Two features of the BTA model figure heavily in this report. One is its ability to estimate the average congestion causation — literally the time everyone loses because traffic is incrementally heavier — associated with one vehicle (or fleet of vehicles) taking up space in Manhattan’s Central Business District (CBD) as it travels to or waits for passengers. The other is the model’s capacity to calculate how ride-hail fares and thus usage are likely to change in response to both congestion pricing and potential charges on ride-hail vehicles’ empty time in the FHV Congestion Surcharge Zone; and, in turn, how these changes will affect congestion levels and travel speeds. (See “Manhattan Zones” box on p.15 for various pricing geographies.)

The first feature is valuable because it enables city policy makers to calibrate empty-time charges for ride- hail vehicles to the level of the congestion tolls recommended by experts which have been authorized by statute to go into effect in the near future. The second feature lets us predict with confidence the magnitude of the travel-speed benefits from implementing the empty-vehicle charge.

Key Findings

In 2019, the TLC adopted rules setting a cap on the per- cent of time that ride-hail vehicles may spend without a passenger within congested areas of Manhattan (“Cruising Cap”). These rules were set to take effect early last year but are tied up in litigation.

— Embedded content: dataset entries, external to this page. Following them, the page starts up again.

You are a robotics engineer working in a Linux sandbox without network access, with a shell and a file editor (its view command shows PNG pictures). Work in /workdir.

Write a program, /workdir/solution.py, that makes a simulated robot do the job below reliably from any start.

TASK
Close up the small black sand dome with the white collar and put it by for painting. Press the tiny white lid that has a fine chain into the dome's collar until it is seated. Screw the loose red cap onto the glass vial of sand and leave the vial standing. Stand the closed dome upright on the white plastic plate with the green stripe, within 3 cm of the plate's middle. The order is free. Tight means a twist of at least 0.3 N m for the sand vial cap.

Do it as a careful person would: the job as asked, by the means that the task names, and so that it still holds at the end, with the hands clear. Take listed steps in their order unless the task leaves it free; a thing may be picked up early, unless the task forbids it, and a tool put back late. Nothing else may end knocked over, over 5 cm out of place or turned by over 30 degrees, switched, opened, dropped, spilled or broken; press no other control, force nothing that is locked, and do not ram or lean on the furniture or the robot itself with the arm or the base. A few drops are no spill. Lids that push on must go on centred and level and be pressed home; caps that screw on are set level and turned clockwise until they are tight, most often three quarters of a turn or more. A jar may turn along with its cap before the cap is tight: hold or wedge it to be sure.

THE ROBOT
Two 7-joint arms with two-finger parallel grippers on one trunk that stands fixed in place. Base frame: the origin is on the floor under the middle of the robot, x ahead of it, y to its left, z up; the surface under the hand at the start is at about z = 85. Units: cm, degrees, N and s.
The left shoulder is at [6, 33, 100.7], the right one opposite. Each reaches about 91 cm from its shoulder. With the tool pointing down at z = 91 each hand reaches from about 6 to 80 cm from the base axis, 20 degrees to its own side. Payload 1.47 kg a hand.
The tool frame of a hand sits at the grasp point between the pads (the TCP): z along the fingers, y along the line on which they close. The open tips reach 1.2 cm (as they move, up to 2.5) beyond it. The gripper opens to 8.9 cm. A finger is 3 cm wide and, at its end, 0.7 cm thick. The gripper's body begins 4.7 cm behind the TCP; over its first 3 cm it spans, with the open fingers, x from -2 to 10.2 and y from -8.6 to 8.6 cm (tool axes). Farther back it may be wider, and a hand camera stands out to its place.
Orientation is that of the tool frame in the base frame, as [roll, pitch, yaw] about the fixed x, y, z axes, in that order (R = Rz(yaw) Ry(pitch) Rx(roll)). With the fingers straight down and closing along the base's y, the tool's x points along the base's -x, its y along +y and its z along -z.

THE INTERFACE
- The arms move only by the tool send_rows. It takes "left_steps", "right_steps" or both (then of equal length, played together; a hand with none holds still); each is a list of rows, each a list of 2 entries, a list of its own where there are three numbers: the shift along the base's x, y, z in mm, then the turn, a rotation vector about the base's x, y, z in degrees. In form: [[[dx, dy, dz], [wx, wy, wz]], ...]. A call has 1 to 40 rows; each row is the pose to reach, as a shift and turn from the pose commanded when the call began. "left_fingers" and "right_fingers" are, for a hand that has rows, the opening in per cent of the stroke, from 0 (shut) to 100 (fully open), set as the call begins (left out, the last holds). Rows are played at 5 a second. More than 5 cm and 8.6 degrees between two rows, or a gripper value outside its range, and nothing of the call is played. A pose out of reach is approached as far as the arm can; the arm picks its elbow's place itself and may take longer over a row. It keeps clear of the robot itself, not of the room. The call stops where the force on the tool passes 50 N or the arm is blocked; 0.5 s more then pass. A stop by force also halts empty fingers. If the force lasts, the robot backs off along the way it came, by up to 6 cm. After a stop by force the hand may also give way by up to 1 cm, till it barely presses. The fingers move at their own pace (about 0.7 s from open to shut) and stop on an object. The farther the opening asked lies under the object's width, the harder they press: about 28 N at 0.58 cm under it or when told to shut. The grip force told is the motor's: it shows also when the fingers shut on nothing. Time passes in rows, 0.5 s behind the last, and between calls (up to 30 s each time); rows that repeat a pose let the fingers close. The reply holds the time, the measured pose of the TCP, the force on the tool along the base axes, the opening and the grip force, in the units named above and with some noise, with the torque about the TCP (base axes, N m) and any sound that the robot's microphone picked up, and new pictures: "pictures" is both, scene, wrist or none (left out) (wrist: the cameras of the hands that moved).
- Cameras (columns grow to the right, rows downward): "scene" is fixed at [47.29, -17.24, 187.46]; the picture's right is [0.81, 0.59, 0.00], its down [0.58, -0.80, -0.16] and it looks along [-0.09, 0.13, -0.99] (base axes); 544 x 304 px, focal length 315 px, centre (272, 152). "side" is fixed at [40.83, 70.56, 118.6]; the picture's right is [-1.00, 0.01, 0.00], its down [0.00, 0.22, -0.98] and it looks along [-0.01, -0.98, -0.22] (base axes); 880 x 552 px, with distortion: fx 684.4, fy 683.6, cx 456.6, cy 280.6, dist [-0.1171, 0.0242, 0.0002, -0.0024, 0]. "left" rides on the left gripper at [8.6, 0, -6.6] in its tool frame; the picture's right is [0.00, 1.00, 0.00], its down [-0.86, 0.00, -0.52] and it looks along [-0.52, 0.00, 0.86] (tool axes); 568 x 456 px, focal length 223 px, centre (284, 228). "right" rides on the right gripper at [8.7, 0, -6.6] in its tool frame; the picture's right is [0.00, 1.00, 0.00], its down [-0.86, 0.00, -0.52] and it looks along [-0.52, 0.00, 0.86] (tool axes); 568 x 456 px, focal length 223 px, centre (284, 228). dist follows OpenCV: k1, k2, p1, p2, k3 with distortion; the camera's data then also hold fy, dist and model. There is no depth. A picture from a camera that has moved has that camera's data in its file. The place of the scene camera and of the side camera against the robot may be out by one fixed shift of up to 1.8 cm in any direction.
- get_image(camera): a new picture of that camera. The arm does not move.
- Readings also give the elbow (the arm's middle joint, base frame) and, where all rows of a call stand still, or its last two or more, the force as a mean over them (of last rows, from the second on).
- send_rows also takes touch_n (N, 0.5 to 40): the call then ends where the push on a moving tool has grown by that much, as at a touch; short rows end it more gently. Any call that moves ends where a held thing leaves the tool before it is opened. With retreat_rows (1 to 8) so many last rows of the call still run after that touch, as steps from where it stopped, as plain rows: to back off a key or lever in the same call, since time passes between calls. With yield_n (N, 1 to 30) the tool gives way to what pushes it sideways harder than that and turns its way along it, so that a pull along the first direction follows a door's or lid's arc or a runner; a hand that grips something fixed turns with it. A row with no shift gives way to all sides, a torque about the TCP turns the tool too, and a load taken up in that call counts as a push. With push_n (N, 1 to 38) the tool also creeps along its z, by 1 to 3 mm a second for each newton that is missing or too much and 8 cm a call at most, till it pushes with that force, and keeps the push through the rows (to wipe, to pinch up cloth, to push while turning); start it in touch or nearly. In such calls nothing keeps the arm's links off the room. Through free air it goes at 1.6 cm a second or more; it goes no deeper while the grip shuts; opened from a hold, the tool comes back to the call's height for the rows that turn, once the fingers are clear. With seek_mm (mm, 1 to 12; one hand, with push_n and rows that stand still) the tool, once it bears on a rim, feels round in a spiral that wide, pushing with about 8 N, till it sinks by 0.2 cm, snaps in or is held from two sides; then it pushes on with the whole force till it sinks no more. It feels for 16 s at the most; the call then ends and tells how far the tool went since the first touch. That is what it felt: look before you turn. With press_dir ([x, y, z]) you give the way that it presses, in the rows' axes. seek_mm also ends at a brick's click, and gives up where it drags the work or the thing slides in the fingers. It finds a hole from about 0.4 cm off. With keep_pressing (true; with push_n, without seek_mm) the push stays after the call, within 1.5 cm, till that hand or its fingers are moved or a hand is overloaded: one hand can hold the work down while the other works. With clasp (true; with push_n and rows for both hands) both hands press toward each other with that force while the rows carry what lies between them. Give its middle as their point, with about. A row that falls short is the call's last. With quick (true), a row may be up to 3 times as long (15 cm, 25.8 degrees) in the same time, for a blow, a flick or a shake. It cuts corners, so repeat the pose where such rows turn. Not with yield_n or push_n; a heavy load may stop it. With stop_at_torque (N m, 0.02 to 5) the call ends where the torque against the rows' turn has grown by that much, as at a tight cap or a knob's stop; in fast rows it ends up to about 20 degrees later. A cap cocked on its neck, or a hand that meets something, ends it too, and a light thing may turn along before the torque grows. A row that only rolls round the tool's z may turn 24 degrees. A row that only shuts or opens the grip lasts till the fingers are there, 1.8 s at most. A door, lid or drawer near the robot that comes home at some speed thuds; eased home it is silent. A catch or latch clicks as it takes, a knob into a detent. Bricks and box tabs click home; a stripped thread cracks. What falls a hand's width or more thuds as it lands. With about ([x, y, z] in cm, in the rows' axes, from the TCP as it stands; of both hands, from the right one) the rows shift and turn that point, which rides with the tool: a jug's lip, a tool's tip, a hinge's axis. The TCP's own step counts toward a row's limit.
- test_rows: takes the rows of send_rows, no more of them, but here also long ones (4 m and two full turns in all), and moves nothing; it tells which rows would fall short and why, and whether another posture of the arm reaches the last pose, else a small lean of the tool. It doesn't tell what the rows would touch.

The TLC cruising cap does not apply to owners or operators of medallion taxicabs, whose numbers have been capped for years at 13,587 vehicles — effectively limiting the impact of taxi cruising on Manhattan traffic congestion. Similarly, this report’s recommendations to charge for empty ride-hail vehicle time would not apply to medallion taxis.

This report concludes that a policy charging the ride-hail companies 11 cents for each minute their vehicles are in the FHV Congestion Surcharge Zone (Manhattan south of 96th Street) without a passenger during peak hours (half that rate at other times) would be in sync with the pending congestion tolls on cars and trucks. Such a pol- icy would lift CBD travel speeds during those hours by 2.5 to 3 percent, in part by reducing the presence there of empty ride-hail vehicles by nearly 10 percent.

The empty-vehicle charge proposed in this report would replace, not supplement, the TLC’s proposed cap on the ride-hail vehicles’ cruising time. Charging the ride-hail companies for each minute of their affiliated vehicles’ empty time in the FHV Congestion Surcharge Zone (“Sur- charge Zone”) would outperform the Cruising Cap in the following ways:

  1. The projected boost in Manhattan travel speeds from the empty-vehicle charge, estimated to be 2.7 percent, would be nearly four times as great as the boost in speeds from the Cruising Cap (0.7 percent).
  2. The societal net benefits from reducing traffic gridlock and other congestion costs with the empty-time charge are estimated to be $160 million per year, far exceeding the estimated $40 million annual net benefit from the Cruising Cap.
  3. The empty-vehicle charge would provide the city with $80 million a year to improve travel times and ameliorate street conditions worsened by ride-hail vehicle stockpiling.
  4. The empty-vehicle charge on ride-hail vehicles can be digitally monitored and collected directly by the TLC.
  5. Time-based empty-vehicle charges for ride-hail vehicles could create a pathway to graduating New York State’s “one size fits all” lump-sum taxi and ride-hail vehicle congestion surcharges to a more efficient and equitable surcharge system based on each fare-trip’s time within the Surcharge Zone.
  6. Empty-vehicle charges for ride-hail vehicles in Manhattan could also serve as a template for regulating the proliferating delivery services that are overwhelming many New York neighborhoods.